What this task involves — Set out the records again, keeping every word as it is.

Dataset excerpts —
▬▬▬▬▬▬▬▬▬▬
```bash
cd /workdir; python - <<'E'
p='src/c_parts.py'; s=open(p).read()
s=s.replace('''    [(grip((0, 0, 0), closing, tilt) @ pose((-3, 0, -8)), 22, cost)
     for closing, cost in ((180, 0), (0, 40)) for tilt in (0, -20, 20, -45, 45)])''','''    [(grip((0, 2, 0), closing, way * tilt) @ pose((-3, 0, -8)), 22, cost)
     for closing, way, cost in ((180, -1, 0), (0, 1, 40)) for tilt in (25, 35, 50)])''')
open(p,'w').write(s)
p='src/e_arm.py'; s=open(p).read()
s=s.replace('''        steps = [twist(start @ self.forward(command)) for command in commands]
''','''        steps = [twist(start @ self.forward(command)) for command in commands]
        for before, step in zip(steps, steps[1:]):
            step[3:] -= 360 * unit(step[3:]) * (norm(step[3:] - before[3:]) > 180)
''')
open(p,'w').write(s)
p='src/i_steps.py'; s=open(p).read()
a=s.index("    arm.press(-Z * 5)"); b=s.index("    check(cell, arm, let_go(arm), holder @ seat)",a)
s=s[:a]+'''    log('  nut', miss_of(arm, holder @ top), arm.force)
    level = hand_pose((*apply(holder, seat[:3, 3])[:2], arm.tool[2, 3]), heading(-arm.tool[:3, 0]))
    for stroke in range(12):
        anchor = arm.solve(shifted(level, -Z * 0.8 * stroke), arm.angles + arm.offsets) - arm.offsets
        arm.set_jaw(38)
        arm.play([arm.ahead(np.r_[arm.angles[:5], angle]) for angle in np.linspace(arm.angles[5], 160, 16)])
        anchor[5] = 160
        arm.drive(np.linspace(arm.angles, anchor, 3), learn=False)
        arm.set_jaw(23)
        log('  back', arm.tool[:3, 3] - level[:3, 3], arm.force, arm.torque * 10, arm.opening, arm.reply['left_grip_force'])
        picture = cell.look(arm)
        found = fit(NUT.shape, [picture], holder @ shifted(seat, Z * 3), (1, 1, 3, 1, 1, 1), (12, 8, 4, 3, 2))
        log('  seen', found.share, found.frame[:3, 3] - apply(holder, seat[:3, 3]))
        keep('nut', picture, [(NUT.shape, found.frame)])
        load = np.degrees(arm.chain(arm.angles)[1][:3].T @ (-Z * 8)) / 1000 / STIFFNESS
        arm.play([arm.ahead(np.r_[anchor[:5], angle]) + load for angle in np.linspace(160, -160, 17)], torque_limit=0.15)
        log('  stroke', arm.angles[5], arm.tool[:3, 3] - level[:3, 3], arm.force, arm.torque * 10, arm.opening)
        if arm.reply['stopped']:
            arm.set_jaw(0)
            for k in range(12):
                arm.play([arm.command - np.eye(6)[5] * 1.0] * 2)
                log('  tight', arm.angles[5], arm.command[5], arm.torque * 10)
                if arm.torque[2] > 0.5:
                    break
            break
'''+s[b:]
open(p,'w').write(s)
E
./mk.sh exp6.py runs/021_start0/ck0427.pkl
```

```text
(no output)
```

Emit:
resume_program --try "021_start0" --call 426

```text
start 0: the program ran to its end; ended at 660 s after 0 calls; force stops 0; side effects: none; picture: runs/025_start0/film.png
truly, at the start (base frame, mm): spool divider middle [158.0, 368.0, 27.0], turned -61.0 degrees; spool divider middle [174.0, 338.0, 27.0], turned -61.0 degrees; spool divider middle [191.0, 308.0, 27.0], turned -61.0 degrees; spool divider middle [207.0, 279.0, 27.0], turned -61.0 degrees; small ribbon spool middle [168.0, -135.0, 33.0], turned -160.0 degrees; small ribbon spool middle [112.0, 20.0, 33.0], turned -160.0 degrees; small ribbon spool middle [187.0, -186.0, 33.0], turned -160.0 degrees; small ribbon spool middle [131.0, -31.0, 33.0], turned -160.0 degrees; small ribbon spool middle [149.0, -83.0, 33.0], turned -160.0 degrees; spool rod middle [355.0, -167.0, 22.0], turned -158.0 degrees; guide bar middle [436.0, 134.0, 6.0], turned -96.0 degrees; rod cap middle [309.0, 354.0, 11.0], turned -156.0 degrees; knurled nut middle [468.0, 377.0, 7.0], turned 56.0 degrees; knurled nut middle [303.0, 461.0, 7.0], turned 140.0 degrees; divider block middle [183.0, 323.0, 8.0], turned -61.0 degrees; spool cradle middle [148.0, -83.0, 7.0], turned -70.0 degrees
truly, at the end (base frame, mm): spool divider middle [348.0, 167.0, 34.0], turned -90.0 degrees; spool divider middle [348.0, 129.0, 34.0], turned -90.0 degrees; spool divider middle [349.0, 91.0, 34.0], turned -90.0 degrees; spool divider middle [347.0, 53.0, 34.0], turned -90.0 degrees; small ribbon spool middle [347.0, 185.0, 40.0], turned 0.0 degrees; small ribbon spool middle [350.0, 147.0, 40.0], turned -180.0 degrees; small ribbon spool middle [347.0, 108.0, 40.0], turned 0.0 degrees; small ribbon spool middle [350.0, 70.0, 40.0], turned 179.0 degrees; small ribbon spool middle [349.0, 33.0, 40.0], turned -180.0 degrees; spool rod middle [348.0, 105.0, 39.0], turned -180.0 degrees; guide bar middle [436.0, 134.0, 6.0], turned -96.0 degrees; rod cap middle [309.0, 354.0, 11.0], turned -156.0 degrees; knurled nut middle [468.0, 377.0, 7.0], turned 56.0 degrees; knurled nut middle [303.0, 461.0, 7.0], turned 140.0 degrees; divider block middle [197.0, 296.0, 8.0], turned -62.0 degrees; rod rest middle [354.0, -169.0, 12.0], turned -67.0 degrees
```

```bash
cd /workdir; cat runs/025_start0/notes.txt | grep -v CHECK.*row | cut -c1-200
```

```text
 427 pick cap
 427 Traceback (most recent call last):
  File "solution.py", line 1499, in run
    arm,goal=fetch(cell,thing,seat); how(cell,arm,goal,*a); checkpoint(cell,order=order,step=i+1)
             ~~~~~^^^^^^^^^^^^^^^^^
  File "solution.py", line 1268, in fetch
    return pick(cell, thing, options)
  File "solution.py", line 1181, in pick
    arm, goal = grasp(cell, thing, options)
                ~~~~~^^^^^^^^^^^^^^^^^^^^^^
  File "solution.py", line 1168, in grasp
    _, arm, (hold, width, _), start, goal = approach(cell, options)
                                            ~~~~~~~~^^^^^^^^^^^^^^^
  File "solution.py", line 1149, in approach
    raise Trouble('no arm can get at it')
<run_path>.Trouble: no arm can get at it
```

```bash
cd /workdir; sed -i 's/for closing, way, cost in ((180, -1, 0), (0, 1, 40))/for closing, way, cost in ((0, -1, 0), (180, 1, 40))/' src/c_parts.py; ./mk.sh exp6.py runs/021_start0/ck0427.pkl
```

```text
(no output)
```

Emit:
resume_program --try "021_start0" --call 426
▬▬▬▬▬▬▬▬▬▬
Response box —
```bash
cd /workdir; python - <<'E'
p='src/c_parts.py'; s=open(p).read()
s=s.replace('''    [(grip((0, 0, 0), closing, tilt) @ pose((-3, 0, -8)), 22, cost)
     for closing, cost in ((180, 0), (0, 40)) for tilt in (0, -20, 20, -45, 45)])''','''    [(grip((0, 2, 0), closing, way * tilt) @ pose((-3, 0, -8)), 22, cost)
     for closing, way, cost in ((180, -1, 0), (0, 1, 40)) for tilt in (25, 35, 50)])''')
open(p,'w').write(s)
p='src/e_arm.py'; s=open(p).read()
s=s.replace('''        steps = [twist(start @ self.forward(command)) for command in commands]
''','''        steps = [twist(start @ self.forward(command)) for command in commands]
        for before, step in zip(steps, steps[1:]):
            step[3:] -= 360 * unit(step[3:]) * (norm(step[3:] - before[3:]) > 180)
''')
open(p,'w').write(s)
p='src/i_steps.py'; s=open(p).read()
a=s.index("    arm.press(-Z * 5)"); b=s.index("    check(cell, arm, let_go(arm), holder @ seat)",a)
s=s[:a]+'''    log('  nut', miss_of(arm, holder @ top), arm.force)
    level = hand_pose((*apply(holder, seat[:3, 3])[:2], arm.tool[2, 3]), heading(-arm.tool[:3, 0]))
    for stroke in range(12):
        anchor = arm.solve(shifted(level, -Z * 0.8 * stroke), arm.angles + arm.offsets) - arm.offsets
        arm.set_jaw(38)
        arm.play([arm.ahead(np.r_[arm.angles[:5], angle]) for angle in np.linspace(arm.angles[5], 160, 16)])
        anchor[5] = 160
        arm.drive(np.linspace(arm.angles, anchor, 3), learn=False)
        arm.set_jaw(23)
        log('  back', arm.tool[:3, 3] - level[:3, 3], arm.force, arm.torque * 10, arm.opening, arm.reply['left_grip_force'])
        picture = cell.look(arm)
        found = fit(NUT.shape, [picture], holder @ shifted(seat, Z * 3), (1, 1, 3, 1, 1, 1), (12, 8, 4, 3, 2))
        log('  seen', found.share, found.frame[:3, 3] - apply(holder, seat[:3, 3]))
        keep('nut', picture, [(NUT.shape, found.frame)])
        load = np.degrees(arm.chain(arm.angles)[1][:3].T @ (-Z * 8)) / 1000 / STIFFNESS
        arm.play([arm.ahead(np.r_[anchor[:5], angle]) + load for angle in np.linspace(160, -160, 17)], torque_limit=0.15)
        log('  stroke', arm.angles[5], arm.tool[:3, 3] - level[:3, 3], arm.force, arm.torque * 10, arm.opening)
        if arm.reply['stopped']:
            arm.set_jaw(0)
            for k in range(12):
                arm.play([arm.command - np.eye(6)[5] * 1.0] * 2)
                log('  tight', arm.angles[5], arm.command[5], arm.torque * 10)
                if arm.torque[2] > 0.5:
                    break
            break
'''+s[b:]
open(p,'w').write(s)
E
./mk.sh exp6.py runs/021_start0/ck0427.pkl
```

```text
(no output)
```

Emit:
resume_program --try "021_start0" --call 426

```text
start 0: the program ran to its end; ended at 660 s after 0 calls; force stops 0; side effects: none; picture: runs/025_start0/film.png
truly, at the start (base frame, mm): spool divider middle [158.0, 368.0, 27.0], turned -61.0 degrees; spool divider middle [174.0, 338.0, 27.0], turned -61.0 degrees; spool divider middle [191.0, 308.0, 27.0], turned -61.0 degrees; spool divider middle [207.0, 279.0, 27.0], turned -61.0 degrees; small ribbon spool middle [168.0, -135.0, 33.0], turned -160.0 degrees; small ribbon spool middle [112.0, 20.0, 33.0], turned -160.0 degrees; small ribbon spool middle [187.0, -186.0, 33.0], turned -160.0 degrees; small ribbon spool middle [131.0, -31.0, 33.0], turned -160.0 degrees; small ribbon spool middle [149.0, -83.0, 33.0], turned -160.0 degrees; spool rod middle [355.0, -167.0, 22.0], turned -158.0 degrees; guide bar middle [436.0, 134.0, 6.0], turned -96.0 degrees; rod cap middle [309.0, 354.0, 11.0], turned -156.0 degrees; knurled nut middle [468.0, 377.0, 7.0], turned 56.0 degrees; knurled nut middle [303.0, 461.0, 7.0], turned 140.0 degrees; divider block middle [183.0, 323.0, 8.0], turned -61.0 degrees; spool cradle middle [148.0, -83.0, 7.0], turned -70.0 degrees
truly, at the end (base frame, mm): spool divider middle [348.0, 167.0, 34.0], turned -90.0 degrees; spool divider middle [348.0, 129.0, 34.0], turned -90.0 degrees; spool divider middle [349.0, 91.0, 34.0], turned -90.0 degrees; spool divider middle [347.0, 53.0, 34.0], turned -90.0 degrees; small ribbon spool middle [347.0, 185.0, 40.0], turned 0.0 degrees; small ribbon spool middle [350.0, 147.0, 40.0], turned -180.0 degrees; small ribbon spool middle [347.0, 108.0, 40.0], turned 0.0 degrees; small ribbon spool middle [350.0, 70.0, 40.0], turned 179.0 degrees; small ribbon spool middle [349.0, 33.0, 40.0], turned -180.0 degrees; spool rod middle [348.0, 105.0, 39.0], turned -180.0 degrees; guide bar middle [436.0, 134.0, 6.0], turned -96.0 degrees; rod cap middle [309.0, 354.0, 11.0], turned -156.0 degrees; knurled nut middle [468.0, 377.0, 7.0], turned 56.0 degrees; knurled nut middle [303.0, 461.0, 7.0], turned 140.0 degrees; divider block middle [197.0, 296.0, 8.0], turned -62.0 degrees; rod rest middle [354.0, -169.0, 12.0], turned -67.0 degrees
```

```bash
cd /workdir; cat runs/025_start0/notes.txt | grep -v CHECK.*row | cut -c1-200
```

```text
 427 pick cap
 427 Traceback (most recent call last):
  File "solution.py", line 1499, in run
    arm,goal=fetch(cell,thing,seat); how(cell,arm,goal,*a); checkpoint(cell,order=order,step=i+1)
             ~~~~~^^^^^^^^^^^^^^^^^
  File "solution.py", line 1268, in fetch
    return pick(cell, thing, options)
  File "solution.py", line 1181, in pick
    arm, goal = grasp(cell, thing, options)
                ~~~~~^^^^^^^^^^^^^^^^^^^^^^
  File "solution.py", line 1168, in grasp
    _, arm, (hold, width, _), start, goal = approach(cell, options)
                                            ~~~~~~~~^^^^^^^^^^^^^^^
  File "solution.py", line 1149, in approach
    raise Trouble('no arm can get at it')
<run_path>.Trouble: no arm can get at it
```

```bash
cd /workdir; sed -i 's/for closing, way, cost in ((180, -1, 0), (0, 1, 40))/for closing, way, cost in ((0, -1, 0), (180, 1, 40))/' src/c_parts.py; ./mk.sh exp6.py runs/021_start0/ck0427.pkl
```

```text
(no output)
```

Emit:
resume_program --try "021_start0" --call 426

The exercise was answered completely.